= Frank I. Cobb =

Frank Irving Cobb (August 6, 1869 – December 21, 1923) was an American journalist, primarily an editorial writer, from 1896 to his death. In 1904, he succeeded Joseph Pulitzer as editor of the latter's New York World newspaper. He became famous for his editorials in support of the policies of liberal Democrats, especially Woodrow Wilson, during the Progressive Era.

==Career==
Cobb was born to a Yankee farm family in Shawnee County, Kansas, which includes the state capital Topeka. His parents were Minor H. Cobb and Mathilda A (Née Clark) Cobb, who was the first White child born in Grand Rapids. He grew up in a lumber camp in Michigan. Educated at local schools with a term at the state college, at age 21, he became a cub reporter on the Grand Rapids Herald for $6 a week. He moved up to political correspondent and finally city editor. After working on the rival Grand Rapids Daily Eagle (acquired by the Grand Rapids Press in 1892), Cobb went to a major metropolitan paper, the Evening News of Detroit, as political correspondent covering state politics. His vivid writing style and strong opinion brought a promotion to editorial writer in 1896, and chief editorial writer in 1899.

He was married first in 1897 to Delia S. Bailey and second, on October 2, 1913, to Margaret Hubbard Ayer, a well-known newspaper woman. He and Ayer were the parents of columnist Hubbard Cobb. He worked in New York City but retreated as often as possible to their suburban estate near Westport, Connecticut.

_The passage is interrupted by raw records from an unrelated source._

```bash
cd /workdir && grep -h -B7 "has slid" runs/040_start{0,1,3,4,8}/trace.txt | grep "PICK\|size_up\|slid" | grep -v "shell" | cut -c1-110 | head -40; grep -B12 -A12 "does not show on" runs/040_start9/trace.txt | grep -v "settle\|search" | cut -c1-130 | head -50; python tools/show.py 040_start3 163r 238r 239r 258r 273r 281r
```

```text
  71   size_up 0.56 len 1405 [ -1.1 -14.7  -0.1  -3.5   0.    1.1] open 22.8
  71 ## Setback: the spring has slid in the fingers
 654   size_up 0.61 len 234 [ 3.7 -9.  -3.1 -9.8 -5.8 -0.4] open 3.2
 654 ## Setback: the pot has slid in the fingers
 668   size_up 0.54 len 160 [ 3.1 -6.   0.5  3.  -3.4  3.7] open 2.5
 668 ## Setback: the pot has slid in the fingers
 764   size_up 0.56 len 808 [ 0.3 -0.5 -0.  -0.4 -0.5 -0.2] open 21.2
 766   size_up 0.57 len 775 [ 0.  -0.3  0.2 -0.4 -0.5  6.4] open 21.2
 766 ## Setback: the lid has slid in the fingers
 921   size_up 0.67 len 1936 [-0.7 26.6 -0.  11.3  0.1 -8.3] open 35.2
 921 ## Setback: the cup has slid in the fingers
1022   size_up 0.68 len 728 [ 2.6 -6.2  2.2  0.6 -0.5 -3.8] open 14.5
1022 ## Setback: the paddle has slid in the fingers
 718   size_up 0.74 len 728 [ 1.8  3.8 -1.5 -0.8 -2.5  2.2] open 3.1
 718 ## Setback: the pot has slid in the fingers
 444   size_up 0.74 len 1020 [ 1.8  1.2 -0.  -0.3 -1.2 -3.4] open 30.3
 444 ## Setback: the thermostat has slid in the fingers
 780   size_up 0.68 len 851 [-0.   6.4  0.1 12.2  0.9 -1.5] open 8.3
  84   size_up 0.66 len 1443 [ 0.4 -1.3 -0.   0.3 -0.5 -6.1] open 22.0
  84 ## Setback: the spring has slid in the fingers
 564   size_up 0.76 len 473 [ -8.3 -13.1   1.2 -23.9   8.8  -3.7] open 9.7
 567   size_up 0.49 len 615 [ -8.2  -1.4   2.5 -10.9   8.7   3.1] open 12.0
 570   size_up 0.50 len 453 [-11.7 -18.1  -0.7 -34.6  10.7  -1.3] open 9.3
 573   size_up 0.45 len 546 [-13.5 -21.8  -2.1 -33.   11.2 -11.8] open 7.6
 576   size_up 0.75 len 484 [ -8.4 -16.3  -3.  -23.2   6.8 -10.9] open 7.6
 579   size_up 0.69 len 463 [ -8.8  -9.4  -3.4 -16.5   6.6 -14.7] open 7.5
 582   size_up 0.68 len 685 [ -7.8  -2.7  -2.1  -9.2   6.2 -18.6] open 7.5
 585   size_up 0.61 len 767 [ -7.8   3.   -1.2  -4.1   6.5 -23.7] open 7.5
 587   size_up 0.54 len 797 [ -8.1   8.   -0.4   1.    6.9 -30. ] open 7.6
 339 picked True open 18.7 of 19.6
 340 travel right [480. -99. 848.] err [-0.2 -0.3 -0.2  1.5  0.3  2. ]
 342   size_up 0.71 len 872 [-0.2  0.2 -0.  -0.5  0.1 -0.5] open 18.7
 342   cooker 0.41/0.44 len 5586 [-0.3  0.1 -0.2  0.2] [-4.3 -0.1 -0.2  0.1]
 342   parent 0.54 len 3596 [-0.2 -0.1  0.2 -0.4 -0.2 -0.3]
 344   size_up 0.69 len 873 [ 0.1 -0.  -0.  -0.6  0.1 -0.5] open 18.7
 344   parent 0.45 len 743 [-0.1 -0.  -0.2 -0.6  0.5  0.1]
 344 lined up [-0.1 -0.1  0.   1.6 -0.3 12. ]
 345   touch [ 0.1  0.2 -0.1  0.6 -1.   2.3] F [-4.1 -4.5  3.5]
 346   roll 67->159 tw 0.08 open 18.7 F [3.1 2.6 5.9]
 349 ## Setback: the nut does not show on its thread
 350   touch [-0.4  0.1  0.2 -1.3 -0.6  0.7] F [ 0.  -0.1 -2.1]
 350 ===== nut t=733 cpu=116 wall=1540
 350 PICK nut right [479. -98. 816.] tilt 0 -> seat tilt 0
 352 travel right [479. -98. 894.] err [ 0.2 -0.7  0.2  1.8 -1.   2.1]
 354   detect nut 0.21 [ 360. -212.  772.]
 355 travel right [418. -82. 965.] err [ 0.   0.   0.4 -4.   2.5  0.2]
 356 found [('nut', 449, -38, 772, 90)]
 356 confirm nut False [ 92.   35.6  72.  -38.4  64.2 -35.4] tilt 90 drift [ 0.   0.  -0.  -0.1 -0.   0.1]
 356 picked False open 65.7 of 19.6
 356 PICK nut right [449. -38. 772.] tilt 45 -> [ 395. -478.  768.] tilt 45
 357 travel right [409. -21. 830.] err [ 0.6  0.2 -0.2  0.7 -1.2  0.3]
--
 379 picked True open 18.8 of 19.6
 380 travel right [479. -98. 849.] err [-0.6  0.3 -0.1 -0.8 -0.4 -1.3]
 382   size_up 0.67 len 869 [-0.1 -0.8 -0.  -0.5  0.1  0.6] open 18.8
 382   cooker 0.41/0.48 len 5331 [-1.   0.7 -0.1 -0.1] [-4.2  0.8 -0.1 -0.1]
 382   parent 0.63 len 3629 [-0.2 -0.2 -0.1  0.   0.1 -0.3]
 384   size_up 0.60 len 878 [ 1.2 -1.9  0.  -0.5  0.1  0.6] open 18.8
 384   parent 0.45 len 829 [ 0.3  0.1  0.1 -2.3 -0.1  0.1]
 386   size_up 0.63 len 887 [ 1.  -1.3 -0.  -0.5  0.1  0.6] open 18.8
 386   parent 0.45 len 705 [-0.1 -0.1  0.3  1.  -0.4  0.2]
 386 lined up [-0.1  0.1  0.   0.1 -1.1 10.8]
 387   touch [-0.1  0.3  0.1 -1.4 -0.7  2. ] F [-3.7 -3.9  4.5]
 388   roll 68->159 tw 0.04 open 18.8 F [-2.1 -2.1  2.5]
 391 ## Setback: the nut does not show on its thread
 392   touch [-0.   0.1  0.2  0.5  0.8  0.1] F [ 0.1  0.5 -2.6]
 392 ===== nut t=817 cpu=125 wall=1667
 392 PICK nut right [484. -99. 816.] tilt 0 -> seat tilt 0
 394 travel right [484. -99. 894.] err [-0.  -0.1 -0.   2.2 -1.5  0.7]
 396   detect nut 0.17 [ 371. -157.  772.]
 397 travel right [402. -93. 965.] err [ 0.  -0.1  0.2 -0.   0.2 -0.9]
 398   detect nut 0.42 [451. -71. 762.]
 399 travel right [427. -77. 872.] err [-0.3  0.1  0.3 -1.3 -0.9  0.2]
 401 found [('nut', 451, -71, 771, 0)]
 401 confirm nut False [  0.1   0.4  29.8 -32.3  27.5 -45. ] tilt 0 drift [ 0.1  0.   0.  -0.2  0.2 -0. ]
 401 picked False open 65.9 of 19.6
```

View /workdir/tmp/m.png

Cobb was editor of the World for almost twenty years, from 1904 until his death from cancer on December 21, 1923. A few months later, his widow received a special Pulitzer Prize "awarded to the widow of the late Frank I. Cobb, New York World, in recognition of the distinction of her husband's editorial writing and service." The organization now lists it as one of the Editorial Writing Pulitzers, which The Boston Herald won in 1924.

==New York World==
Cobb was an editorial writer at the Detroit Free Press from 1900 to 1904, when he was hired by Joseph Pulitzer, who owned the crusading New York City newspaper The World, then one of the two largest papers in the country. Cobb soon became Pulitzer's chief advisor and editorial writer.

The World reached the common man by a variety of news and entertainment features, and was a power in the Democratic Party because of its liberalism and its crusades against big business and government corruption. Cobb's hard-hitting editorials were widely read and reprinted.

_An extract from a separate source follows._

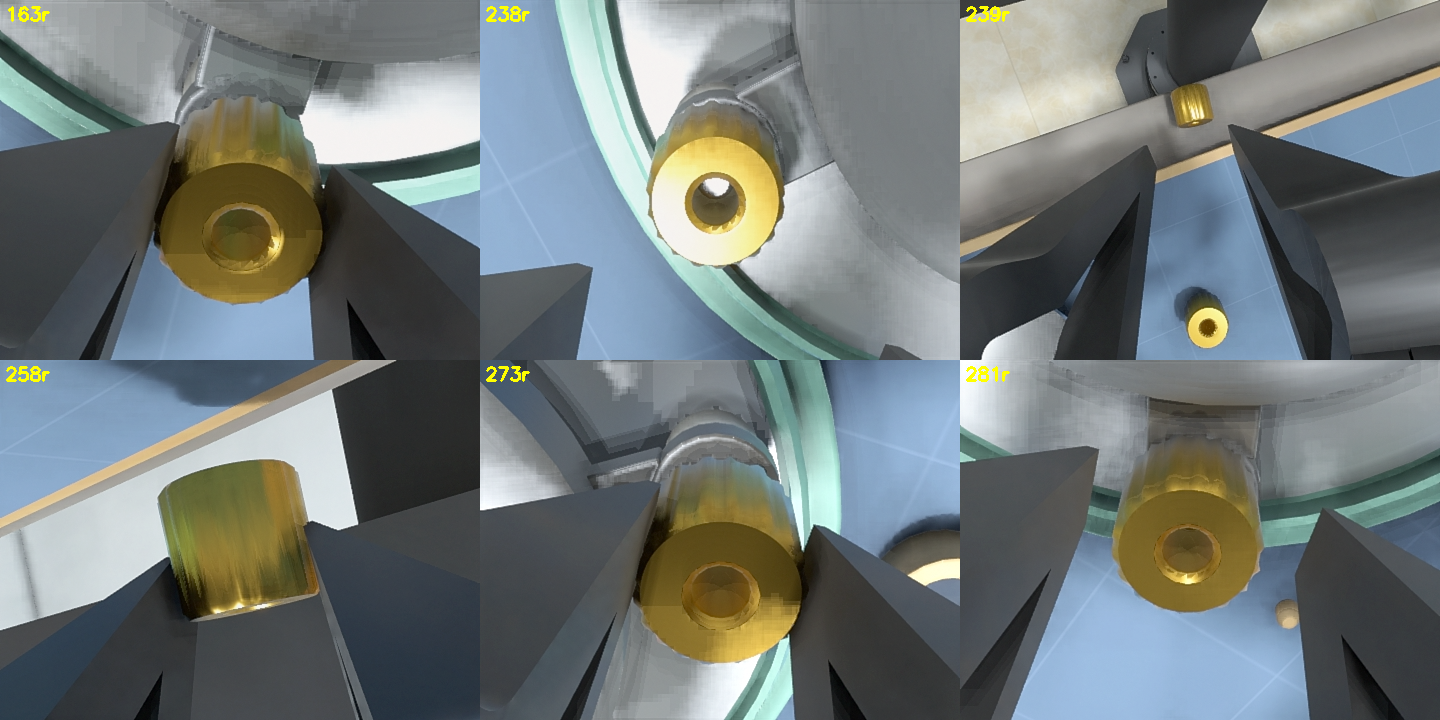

At the 1912 Democratic National Convention in Baltimore, Cobb was a leader in making Woodrow Wilson, the intellectual Governor of New Jersey, the Democratic nominee for president. Cobb and Wilson became lifelong allies and personal friends.

==Relations with Pulitzer==
Cobb was a fiercely independent journalist who resisted Pulitzer's attempts to "run the office" from his home. However, the elder man might try, he simply could not keep from meddling with Cobb's work. Time after time, they battled, often with heated language. While they found common ground in their support of Woodrow Wilson as president, they disagreed on many other issues. Cobb wrote a precisely worded resignation when Joseph's son took over administrative responsibility in 1907. The editorial was printed in every New York paper except for The World. Pulitzer raged at the insult, but slowly began to respect Cobb's editorials and independent spirit. Exchanges, commentaries, and messages between them increased. The good rapport between the two was based largely on Cobb's flexibility. In May 1908, Cobb and Pulitzer met to outline plans for a consistent editorial policy. However, the editorial policy did waver on occasion. Renewed battles broke out over the most trivial matters. Pulitzer's demands for editorials on contemporary breaking news led to overwork by Cobb. Pulitzer revealed concern by sending him on a six-week tour of Europe to restore his spirit. Pulitzer died shortly after Cobb's return (in October 1911); then Cobb published Pulitzer's beautifully written resignation. Cobb retained the editorial policies he had shared with Pulitzer until he died of cancer in 1923.